I say dive right in and do the most inefficient and expensive things you can possibly think of. It's the way we do things around here!!:laugh:

For real I say more diagnostics won't hurt a bit. I always like to know for sure what is broken before I fix it, Fixing things that are not broke is embarrassing and expensive, to say the least.:cool:
 
@ Horn: I have an excuse, I was raised by wolves.

I say dive right in and do the most inefficient and expensive things you can possibly think of. It's the way we do things around here!!:laugh:

For real I say more diagnostics won't hurt a bit. I always like to know for sure what is broken before I fix it, Fixing things that are not broke is embarrassing and expensive, to say the least.:cool:

A-men to that Brother IO.
 
Ok spent the past two days cleaning the garage so I can tare into the CJ.

Pulled #1 plug, found TDC, marked base of cap, rotated to (had help looking etc) "0". Rotor is just past the #1 mark like it skipped two teeth.

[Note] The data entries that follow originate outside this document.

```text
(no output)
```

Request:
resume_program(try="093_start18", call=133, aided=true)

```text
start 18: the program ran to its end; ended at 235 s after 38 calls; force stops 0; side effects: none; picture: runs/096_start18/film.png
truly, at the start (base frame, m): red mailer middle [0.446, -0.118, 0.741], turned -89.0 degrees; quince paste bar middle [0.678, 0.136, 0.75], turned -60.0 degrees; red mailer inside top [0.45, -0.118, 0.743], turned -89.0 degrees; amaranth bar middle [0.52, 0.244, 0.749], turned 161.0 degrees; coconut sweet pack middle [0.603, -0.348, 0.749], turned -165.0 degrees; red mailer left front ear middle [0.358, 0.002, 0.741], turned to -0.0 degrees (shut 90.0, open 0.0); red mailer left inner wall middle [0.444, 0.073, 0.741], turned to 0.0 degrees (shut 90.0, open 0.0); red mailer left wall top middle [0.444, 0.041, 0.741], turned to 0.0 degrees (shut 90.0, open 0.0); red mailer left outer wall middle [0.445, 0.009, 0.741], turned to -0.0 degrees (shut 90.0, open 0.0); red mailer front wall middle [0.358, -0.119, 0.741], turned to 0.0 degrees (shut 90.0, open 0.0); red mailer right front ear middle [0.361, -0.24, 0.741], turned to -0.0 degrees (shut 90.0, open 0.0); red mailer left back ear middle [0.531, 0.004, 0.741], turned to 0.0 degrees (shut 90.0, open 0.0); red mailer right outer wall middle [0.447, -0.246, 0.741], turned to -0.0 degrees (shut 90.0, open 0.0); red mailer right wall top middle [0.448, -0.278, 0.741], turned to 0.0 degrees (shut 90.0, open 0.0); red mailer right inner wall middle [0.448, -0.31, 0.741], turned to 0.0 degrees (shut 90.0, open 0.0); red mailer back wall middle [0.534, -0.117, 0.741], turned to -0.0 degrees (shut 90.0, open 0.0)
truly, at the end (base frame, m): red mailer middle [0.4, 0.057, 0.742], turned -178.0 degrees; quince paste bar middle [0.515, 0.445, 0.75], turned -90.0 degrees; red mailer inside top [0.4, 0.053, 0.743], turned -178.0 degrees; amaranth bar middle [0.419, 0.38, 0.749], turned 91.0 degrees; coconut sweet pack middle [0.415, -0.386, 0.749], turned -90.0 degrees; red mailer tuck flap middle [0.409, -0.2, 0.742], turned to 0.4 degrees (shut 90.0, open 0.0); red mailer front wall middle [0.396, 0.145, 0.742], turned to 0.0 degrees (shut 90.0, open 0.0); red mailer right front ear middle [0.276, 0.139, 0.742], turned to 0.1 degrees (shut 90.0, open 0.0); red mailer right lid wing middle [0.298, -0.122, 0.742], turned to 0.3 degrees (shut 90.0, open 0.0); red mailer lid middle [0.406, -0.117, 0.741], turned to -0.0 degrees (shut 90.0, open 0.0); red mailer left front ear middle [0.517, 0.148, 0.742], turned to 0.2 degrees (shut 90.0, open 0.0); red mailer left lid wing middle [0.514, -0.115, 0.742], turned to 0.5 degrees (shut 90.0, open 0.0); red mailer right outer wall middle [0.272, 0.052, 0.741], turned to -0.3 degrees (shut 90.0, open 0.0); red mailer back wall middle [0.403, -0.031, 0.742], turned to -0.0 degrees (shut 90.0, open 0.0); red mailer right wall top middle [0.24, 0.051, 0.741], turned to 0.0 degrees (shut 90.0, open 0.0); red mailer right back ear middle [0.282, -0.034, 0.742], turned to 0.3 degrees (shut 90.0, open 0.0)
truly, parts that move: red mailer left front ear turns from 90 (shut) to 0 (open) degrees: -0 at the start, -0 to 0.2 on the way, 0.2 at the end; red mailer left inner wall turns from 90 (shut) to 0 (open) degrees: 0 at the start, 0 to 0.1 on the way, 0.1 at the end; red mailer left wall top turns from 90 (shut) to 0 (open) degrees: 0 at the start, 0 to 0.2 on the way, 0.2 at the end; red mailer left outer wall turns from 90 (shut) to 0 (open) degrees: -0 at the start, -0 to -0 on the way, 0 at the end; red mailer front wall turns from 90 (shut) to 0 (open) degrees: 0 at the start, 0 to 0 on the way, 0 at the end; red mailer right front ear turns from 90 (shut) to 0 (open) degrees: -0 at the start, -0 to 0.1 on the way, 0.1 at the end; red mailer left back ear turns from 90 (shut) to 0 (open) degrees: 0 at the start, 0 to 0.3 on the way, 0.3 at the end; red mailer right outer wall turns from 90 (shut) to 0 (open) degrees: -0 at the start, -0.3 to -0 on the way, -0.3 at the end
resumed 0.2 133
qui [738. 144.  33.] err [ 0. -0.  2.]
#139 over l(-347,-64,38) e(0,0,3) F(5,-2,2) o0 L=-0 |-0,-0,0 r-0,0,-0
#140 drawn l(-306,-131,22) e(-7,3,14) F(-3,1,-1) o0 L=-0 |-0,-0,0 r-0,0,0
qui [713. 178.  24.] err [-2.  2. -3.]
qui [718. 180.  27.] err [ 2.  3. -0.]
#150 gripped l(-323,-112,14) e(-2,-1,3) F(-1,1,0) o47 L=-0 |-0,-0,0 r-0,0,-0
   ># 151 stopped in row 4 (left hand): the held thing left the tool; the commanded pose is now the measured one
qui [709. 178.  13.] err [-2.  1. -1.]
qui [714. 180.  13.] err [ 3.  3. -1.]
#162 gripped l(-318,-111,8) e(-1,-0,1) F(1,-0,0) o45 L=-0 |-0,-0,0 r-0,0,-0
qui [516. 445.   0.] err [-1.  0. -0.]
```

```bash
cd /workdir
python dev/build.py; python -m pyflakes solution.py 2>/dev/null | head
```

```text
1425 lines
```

Rocked the balancer about a 1/2" each way and the rotor did not move. I'm convinced the chain is loose and it is my problem. I did start it and advanced the timing but it runs rough at all degrees of advancement.

I'll try to do a write up and post it. Next weekend will be the event, if you see a big cloud to the West, it's just me :)


:ty: all & I'll post back.

Jim
 
One other thing you should do while you have it apart is when replacing the harmonic balancer front seal in the timing cover, buy a microsleeve and press it on the hamonic balancer sealing surface.
They come with a little tube of sealer that keeps oil from getting between the balancer and the sleeve.

Thanks, I did get the gasket kit from NAPA and it is included. Pick everything up tomorrow and start the next day.
 
Ok timing set ok, a little loose but on the marks/in time but while I was there I changed it out anyway w/a new t-stat/h20 pump and valve cover gasket.

Next, drop the tank to see if it is clogged/the pick-up. Maybe this will solve the running rough problem.

Tired.


P.S. The jeep had umbrellas on the valve already.